Rookie leads Cardinals past Reds

Paul DeJong is putting his rocky August start behind him.

The St. Louis rookie shortstop hit a two-run homer and Lance Lynn got past Joey Votto’s first-inning home run to win his fourth straight start as the Cardinals eased past the Cincinnati Reds 4-1 on Saturday night.

DeJong snapped an 0-for-16 slump with two hits on Friday and followed that up with his go-ahead shot into the left field seats on a 1-0 fastball with one out in the third inning on Saturday. It was the Cardinals’ first hit of the game. The homer was his 15th of the season and first since July 25.

“Guys are making adjustments on me,” said DeJong, the first Cardinal to reach 15 homers this season. “They know I’m aggressive in the zone and aggressive outside the zone. I’m seeing more patterns. It’s kind of a cat-and-mouse game.”

DeJong, the National League Rookie of the Month for July, needed 57 games to reach 15 homers with St. Louis after hitting 13 in 48 at Triple-A Memphis.

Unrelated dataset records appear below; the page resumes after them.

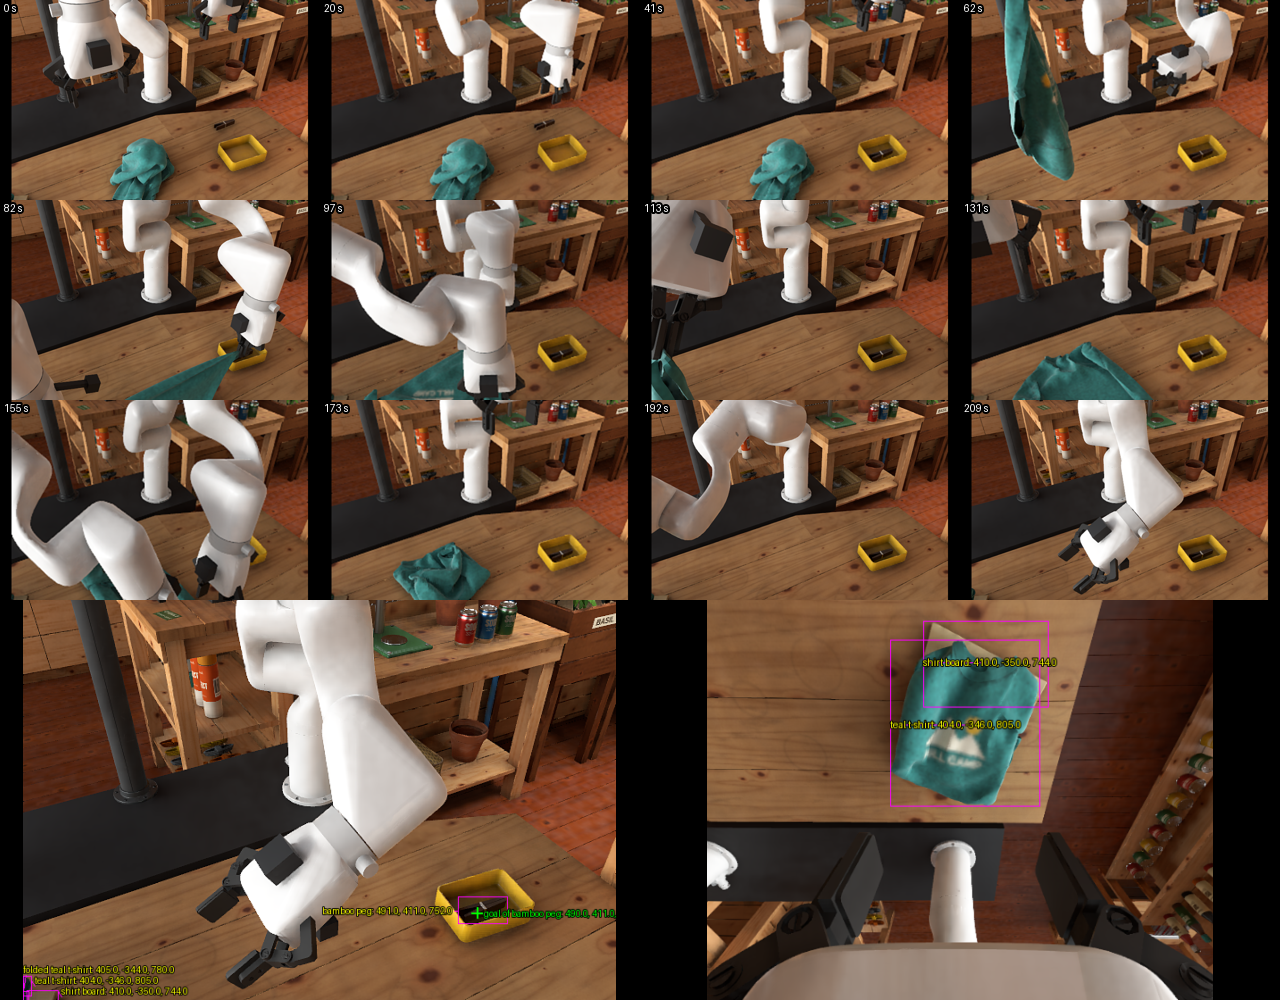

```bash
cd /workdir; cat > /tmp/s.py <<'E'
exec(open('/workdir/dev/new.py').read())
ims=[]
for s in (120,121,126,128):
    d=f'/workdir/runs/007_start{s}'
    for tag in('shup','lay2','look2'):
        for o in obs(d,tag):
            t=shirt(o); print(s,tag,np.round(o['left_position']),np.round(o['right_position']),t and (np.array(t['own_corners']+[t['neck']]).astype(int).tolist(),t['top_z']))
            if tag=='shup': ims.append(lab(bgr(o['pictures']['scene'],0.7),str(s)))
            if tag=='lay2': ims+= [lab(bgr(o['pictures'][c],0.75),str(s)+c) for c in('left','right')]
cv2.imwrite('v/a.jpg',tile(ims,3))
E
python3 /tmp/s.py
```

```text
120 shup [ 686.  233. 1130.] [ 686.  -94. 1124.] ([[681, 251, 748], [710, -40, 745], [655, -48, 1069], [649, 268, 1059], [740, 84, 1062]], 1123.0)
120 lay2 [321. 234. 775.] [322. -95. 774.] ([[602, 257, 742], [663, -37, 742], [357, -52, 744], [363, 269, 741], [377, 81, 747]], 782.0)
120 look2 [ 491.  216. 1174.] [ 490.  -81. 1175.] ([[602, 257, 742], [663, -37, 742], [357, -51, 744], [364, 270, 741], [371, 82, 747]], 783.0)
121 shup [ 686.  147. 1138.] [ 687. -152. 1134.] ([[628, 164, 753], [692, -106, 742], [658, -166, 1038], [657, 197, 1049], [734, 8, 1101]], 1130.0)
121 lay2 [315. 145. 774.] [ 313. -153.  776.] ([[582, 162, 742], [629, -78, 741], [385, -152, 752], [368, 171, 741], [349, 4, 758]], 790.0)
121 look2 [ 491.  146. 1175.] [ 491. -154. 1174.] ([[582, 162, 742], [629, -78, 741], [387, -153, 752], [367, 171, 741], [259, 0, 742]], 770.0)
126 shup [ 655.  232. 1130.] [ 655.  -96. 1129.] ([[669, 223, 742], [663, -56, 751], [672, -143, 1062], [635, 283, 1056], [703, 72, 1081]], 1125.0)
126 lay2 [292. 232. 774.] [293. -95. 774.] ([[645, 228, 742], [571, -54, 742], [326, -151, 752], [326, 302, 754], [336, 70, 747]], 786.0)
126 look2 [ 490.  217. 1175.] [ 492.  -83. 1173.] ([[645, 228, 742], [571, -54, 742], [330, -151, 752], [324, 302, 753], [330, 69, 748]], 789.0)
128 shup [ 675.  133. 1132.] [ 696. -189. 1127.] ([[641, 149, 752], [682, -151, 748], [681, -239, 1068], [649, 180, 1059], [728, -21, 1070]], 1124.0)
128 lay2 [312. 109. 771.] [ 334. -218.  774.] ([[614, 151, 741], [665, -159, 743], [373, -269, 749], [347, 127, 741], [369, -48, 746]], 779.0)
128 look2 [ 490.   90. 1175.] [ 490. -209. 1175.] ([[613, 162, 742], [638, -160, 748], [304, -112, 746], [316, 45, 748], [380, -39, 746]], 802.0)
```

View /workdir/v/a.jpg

Lynn (10-6), in his first start since the July 31 trade deadline, retired 12 of the last 14 batters he faced, walking Votto twice. The right-hander, who was rumored to possibly be on the block. limited the Reds to three hits and a run with three walks and four strikeouts.

Cincinnati rookie Luis Castillo (2-5) struggled with his control, tying his season and career high with five walks and hitting two batters while giving up four runs - three earned. The Cardinals collected just three hits with four strikeouts in his 6 1/3 innings.

“I didn’t have my best stuff,” Castillo said through an interpreter. “These are days you have to compete and stay longer in the game. Mentally, I just stay 100 percent focused and try to compete.”

“I thought his stuff was really good,” manager Bryan Price.” His command wasn’t there for him as much today. Four hits total, but they had nine base runners via walks and hit by pitches. That kind of set the table for them.”

Votto drove a 1-1 curveball into the right field seats for his 28th homer of the season, one shy of matching his total from last season. Adam Duvall followed with a drive that seemed to glance off center fielder Tommy Pham’s glove and squarely hit the top of the outfield wall before bouncing back on the field for a triple.

Lynn coaxed Scooter Bennett into flying out to right field to end the threat.

“You don’t want to let things snowball,” Lynn said. “I made two bad pitches, and one cost me a run. The second one would’ve if Tommy hadn’t gotten a glove on it. Other than that, I thought it went pretty good.”